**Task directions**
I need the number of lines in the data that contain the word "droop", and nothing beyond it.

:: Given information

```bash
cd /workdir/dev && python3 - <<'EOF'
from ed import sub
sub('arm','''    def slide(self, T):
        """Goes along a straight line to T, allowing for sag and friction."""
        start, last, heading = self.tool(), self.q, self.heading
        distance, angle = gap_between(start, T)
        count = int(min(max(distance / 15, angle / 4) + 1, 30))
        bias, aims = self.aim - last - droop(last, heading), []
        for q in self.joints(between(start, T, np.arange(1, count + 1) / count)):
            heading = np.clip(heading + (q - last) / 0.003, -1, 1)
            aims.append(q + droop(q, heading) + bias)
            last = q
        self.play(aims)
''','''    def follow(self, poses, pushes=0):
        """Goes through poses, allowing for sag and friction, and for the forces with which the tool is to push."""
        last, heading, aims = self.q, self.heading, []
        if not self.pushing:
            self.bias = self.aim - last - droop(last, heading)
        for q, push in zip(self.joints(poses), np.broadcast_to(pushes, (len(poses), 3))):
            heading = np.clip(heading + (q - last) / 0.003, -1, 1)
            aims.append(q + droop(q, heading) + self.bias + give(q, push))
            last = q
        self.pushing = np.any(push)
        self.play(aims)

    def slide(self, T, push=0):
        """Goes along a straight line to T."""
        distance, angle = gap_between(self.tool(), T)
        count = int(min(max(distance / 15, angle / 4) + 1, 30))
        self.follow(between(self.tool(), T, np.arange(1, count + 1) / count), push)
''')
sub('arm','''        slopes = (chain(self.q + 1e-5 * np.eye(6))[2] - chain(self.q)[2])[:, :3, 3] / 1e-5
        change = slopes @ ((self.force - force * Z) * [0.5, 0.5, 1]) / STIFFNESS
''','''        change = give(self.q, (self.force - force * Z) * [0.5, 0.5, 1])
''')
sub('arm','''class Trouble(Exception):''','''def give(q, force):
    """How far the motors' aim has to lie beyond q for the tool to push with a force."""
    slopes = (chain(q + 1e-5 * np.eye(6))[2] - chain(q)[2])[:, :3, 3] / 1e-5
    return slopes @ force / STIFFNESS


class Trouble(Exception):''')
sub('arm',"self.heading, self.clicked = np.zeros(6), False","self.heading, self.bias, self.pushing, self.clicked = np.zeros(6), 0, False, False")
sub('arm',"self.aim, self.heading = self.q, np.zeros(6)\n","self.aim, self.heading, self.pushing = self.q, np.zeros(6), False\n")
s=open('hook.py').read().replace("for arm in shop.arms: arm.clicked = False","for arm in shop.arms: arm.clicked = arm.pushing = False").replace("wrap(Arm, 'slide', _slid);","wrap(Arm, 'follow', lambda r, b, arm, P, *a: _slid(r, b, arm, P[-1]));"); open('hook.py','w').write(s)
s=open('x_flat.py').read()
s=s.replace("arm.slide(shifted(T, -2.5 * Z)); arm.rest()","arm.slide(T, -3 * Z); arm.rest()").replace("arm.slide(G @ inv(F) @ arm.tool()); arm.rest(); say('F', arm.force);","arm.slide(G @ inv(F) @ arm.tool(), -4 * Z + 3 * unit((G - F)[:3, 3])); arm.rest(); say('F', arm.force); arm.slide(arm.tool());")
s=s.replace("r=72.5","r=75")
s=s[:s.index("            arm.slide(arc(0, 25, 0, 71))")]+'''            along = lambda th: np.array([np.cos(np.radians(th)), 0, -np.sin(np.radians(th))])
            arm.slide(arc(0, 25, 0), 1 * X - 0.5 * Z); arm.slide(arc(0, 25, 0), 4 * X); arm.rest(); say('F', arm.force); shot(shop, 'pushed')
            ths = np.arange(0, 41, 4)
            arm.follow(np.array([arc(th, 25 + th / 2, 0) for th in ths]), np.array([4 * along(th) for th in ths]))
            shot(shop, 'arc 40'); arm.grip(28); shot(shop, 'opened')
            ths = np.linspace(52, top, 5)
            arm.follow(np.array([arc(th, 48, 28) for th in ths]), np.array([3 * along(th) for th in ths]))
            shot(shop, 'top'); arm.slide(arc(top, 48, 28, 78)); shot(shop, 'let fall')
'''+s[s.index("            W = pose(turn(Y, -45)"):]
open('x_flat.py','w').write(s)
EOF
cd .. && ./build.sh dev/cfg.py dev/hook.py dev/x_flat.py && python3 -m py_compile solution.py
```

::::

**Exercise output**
4